Historically, we've done early-stage investing and we like taking things from academic institutions and helping drive them. But if it takes a long time, you always have to be thinking about when the next window is.
We’re looking at it as, in the next two to three years, the window will get juicy again. You can raise capital and the companies that you're building today can get to the point where they’ll need a lot more because they'll be in late-stage clinical [trials].
You mentioned working with academic labs to advance their research. Why invest in them instead of more experienced biotech company creators?
Because it takes so long to get through a regulatory process, [biotech] has almost had  “reverse ageism,” where it's [the] older, the better because you have a lot of experience. You've been through maybe one or two drug discovery cycles.
In the last seven years or so, the capital markets were really accommodating. We saw a lot of novel technologies coming out of labs, with first-time entrepreneurs. At the end of the day, those entrepreneurs are often the postdocs in the labs where the technology was discovered. Who knows it better than some of those folks?
We have started companies behind first-time entrepreneurs. There is a lot more that goes into building the company over time. It does require having a lot of support [from] people who are not necessarily first timers in the drug discovery business. [But] there aren’t enough entrepreneurs out there to go after unless you start chasing first-time entrepreneurs as well.

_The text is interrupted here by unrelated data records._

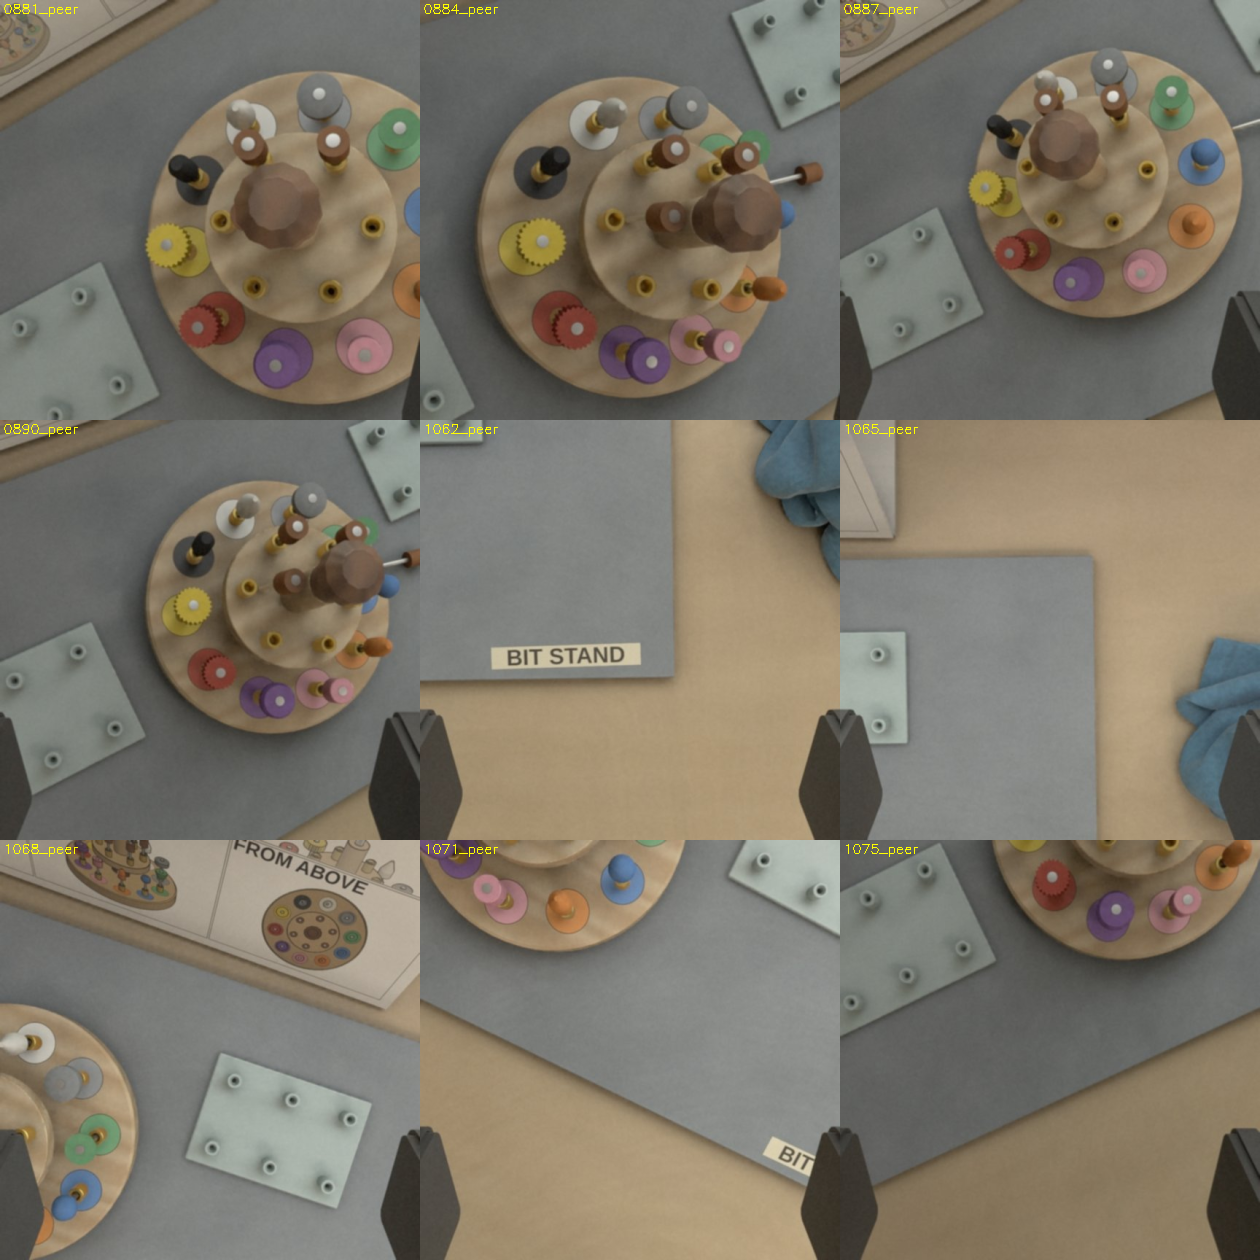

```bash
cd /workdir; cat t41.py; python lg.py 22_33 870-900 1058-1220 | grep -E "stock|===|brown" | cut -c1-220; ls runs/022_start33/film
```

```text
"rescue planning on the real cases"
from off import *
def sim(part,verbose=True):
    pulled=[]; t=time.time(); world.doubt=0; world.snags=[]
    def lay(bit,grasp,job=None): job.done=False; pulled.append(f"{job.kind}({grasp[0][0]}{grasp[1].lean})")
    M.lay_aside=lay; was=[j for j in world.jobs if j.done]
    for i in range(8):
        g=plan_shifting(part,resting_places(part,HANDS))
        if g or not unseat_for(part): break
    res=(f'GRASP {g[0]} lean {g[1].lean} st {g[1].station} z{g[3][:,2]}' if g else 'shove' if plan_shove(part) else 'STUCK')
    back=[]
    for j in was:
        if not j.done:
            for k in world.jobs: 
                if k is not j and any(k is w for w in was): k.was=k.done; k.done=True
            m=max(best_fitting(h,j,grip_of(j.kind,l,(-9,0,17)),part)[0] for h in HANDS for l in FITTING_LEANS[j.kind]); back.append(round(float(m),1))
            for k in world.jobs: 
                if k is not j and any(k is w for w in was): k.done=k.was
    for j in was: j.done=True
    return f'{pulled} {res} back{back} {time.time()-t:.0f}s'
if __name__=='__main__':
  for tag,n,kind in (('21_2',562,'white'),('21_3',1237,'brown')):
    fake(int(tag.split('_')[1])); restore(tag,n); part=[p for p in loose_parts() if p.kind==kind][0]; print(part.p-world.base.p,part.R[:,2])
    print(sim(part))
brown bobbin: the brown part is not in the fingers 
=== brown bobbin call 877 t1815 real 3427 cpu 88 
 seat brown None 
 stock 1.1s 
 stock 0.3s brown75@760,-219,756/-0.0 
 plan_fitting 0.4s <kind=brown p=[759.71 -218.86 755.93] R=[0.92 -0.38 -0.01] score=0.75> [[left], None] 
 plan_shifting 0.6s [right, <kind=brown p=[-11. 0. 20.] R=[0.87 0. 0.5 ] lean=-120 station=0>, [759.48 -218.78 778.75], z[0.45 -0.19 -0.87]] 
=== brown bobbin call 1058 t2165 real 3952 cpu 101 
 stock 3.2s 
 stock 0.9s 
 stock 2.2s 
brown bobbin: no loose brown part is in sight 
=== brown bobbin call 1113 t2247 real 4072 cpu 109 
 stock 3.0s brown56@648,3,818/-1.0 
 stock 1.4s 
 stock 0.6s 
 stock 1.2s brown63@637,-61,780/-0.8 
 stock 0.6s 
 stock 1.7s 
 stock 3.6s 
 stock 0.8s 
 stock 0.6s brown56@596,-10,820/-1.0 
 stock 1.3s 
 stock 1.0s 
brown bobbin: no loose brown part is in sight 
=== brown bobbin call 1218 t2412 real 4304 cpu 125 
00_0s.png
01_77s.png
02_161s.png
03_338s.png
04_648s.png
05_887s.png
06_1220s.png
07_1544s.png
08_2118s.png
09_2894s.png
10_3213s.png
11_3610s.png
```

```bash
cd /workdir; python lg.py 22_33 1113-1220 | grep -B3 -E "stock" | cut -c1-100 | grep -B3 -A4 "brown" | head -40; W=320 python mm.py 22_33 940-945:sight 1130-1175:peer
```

Within drug [development], there are really different skill sets, from clinical development, to preclinical development, regulatory and manufacturing. When we’ve got a brilliant postdoc coming out of the lab, the first thing we tell them is to put together a team that hits those pieces. That's the most important thing, because those are the people that are going to help you get from point A to a drug.
Many of your portfolio companies are based outside of the prominent biotech hubs in Boston, San Diego and San Francisco. Why?
We’ve had a relationship with a venture fund called Eight Roads, a group that has Fidelity as their main limited partner. They've always been focused outside of the U.S., and have, over time, done quite a bit of healthcare and life sciences [investing]. We had boots on the ground and people that were like-minded with us. What we don't believe in is trying to invest from afar without a local presence, it's really hard to do.
The more we did, the more we learned that innovation is truly global. Historically, the belief has been that innovation, at least in our space, comes from Boston, San Francisco, North Carolina, some San Diego, for a while Minneapolis. I think that’s true without a doubt, but the academic institutions, especially in China, are rapidly developing and catching up. A lot of folks who did their PhDs and postdocs in labs in the U.S. or London have now gone back and are academics there, so we're seeing innovation come from everywhere.
A great example is a biologics company called Innovent, which we started in our offices here [in the U.S.] It’s a public company now, and has multiple drugs approved – they have China's first or second PD-1 [inhibitor].
We continue to look at the U.S. and Europe as hubs for life sciences. Then there's the emerging markets, which are primarily China and India for us. We look at Japan as well, even though it’s not an emerging market. It's emerging in that it's starting to develop less of a big pharma and more of a biotech culture.